I criteri indicati dalla Cassazione per la liquidazione del danno parentale, in sintesi erano dunque: adozione del criterio “a punto variabile”; estrazione del valore medio del punto dai precedenti; modularità; elencazione delle circostanze di fatto rilevanti (tra le quali, da indicare come indefettibili, l’età della vittima, quella del superstite, il grado di parentela, la eventuale convivenza) e dei relativi punteggi.

 

La Cassazione valuta positivamente gli ultimi “correttivi” delle tabelle milanesi

Premesso tutto ciò, il Collegio rileva che le ultime tabelle milanesi, rielaborate e rese pubbliche nel mese di giugno 2022, “si conformano tout court ai suddetti requisiti. In particolare, l’assegnazione dei punti è stata ripartita in funzione dei cinque parametri corrispondenti all’età della vittima primaria e della vittima secondaria, della convivenza tra le due, della sopravvivenza di altri congiunti e della qualità intensità della specifica relazione affettiva perduta”.

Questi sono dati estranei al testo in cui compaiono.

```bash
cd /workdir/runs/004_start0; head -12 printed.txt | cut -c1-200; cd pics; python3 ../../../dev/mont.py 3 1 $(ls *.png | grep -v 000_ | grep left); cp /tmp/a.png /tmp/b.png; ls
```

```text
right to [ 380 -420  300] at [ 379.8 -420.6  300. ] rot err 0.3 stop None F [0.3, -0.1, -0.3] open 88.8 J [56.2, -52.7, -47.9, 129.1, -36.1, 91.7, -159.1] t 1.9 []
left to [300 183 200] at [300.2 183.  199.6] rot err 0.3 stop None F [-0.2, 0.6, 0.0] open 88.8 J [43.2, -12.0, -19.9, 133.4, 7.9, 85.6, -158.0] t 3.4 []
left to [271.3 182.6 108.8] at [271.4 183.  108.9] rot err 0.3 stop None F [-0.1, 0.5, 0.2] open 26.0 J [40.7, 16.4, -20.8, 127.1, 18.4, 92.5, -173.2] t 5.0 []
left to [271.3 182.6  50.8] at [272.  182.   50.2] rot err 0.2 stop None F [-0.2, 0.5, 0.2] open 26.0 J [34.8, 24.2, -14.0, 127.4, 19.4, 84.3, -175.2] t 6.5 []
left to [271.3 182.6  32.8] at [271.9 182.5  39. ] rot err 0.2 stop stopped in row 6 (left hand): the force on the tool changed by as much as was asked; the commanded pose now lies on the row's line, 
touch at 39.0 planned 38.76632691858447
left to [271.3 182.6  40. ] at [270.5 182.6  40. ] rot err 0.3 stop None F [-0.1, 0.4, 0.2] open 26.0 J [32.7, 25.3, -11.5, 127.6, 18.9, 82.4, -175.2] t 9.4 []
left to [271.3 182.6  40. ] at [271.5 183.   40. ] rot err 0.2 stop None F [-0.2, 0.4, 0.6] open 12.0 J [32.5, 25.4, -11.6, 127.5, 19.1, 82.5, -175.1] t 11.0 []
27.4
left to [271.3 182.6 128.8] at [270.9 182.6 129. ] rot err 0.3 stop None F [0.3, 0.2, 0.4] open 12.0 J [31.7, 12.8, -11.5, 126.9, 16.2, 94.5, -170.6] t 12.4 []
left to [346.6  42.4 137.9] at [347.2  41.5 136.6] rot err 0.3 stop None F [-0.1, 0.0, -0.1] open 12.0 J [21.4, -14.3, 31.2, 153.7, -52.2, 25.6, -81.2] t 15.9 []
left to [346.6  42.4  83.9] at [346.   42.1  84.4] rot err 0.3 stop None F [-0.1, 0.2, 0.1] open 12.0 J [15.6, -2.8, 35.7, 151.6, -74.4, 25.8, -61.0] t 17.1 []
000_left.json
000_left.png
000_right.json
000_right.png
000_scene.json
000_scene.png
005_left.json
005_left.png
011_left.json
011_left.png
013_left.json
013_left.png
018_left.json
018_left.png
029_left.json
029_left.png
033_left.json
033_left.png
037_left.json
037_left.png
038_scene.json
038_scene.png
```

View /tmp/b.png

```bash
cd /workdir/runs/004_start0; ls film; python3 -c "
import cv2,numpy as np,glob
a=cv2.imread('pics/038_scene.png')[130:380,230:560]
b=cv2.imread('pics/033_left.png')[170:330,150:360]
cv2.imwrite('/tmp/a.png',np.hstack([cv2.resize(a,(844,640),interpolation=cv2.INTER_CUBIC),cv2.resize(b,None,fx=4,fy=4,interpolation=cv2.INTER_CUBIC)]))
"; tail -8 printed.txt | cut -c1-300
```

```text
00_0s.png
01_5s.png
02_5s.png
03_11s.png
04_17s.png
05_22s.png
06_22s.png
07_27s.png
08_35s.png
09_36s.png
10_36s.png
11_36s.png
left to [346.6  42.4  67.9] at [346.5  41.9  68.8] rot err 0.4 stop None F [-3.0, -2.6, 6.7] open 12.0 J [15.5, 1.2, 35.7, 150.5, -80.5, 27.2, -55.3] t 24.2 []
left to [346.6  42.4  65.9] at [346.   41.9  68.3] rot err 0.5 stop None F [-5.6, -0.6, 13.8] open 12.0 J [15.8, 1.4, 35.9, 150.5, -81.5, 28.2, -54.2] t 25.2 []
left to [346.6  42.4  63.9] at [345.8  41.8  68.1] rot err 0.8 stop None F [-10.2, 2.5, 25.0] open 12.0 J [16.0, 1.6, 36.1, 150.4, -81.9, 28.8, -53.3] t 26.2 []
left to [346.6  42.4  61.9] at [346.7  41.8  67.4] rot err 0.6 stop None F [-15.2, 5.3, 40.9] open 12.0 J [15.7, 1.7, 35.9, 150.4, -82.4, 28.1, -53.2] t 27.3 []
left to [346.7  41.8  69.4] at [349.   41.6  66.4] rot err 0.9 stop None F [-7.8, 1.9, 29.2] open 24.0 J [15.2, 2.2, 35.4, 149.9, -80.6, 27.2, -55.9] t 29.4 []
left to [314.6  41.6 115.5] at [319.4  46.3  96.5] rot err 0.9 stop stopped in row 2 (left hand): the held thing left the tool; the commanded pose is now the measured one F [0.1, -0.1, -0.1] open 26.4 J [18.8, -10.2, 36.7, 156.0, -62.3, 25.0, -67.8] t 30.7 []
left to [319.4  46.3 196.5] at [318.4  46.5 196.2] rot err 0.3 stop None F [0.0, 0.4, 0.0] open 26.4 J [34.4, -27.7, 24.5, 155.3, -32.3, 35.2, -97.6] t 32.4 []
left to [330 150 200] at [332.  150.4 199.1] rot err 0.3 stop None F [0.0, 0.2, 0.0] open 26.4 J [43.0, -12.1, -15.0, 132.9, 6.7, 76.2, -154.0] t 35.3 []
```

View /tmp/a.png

Sulla base di tali indicazioni, partendo dai valori monetari previsti dalla precedente formulazione “a forbice”, è stato ricavato il valore base per la tabella relativa alla perdita di genitori/figli/coniuge/assimilati, nonché per la quella relativa alla perdita di fratelli/nipoti. Si è così stabilito che i punti astrattamente attribuibili siano pari rispettivamente ad un massimo di 118 (per la tabella relativa alla perdita di genitori/figli/coniuge/assimilati) e di 116 (per la tabella relativa alla perdita di fratelli/nipoti), con un “Cap” pari al valore monetario massimo della forbice delle precedenti tabelle, al fine di consentire la liquidazione del massimo valore risarcitorio in diverse ipotesi e non in un solo caso, salva sempre la ricorrenza di circostanze eccezionali.

La pubblicazione di due tabelle con una differente distribuzione di punti consente altresì di diversificare i criteri relativi alla perdita del parente di primo grado e coniuge/assimilati e quelli previsti per i parenti di secondo grado. Inoltre, emerge che, dei cinque parametri considerati ai fini della distribuzione a punti, quattro hanno natura oggettiva – e sono quindi dimostrabili – in guisa di presunzioni semplici, che consentono sempre la prova contraria – anche con documenti anagrafici, mentre il quinto ha natura soggettiva e riguarda sia gli aspetti dinamico relazionali (stravolgimento della vita della vittima secondaria in conseguenza della perdita) sia quelli da sofferenza interiore – entrambi da allegare e provare, anche con presunzioni, non essendo predicabile, nel sistema della responsabilità civile, l’esistenza di una fattispecie di danno in re ipsa”.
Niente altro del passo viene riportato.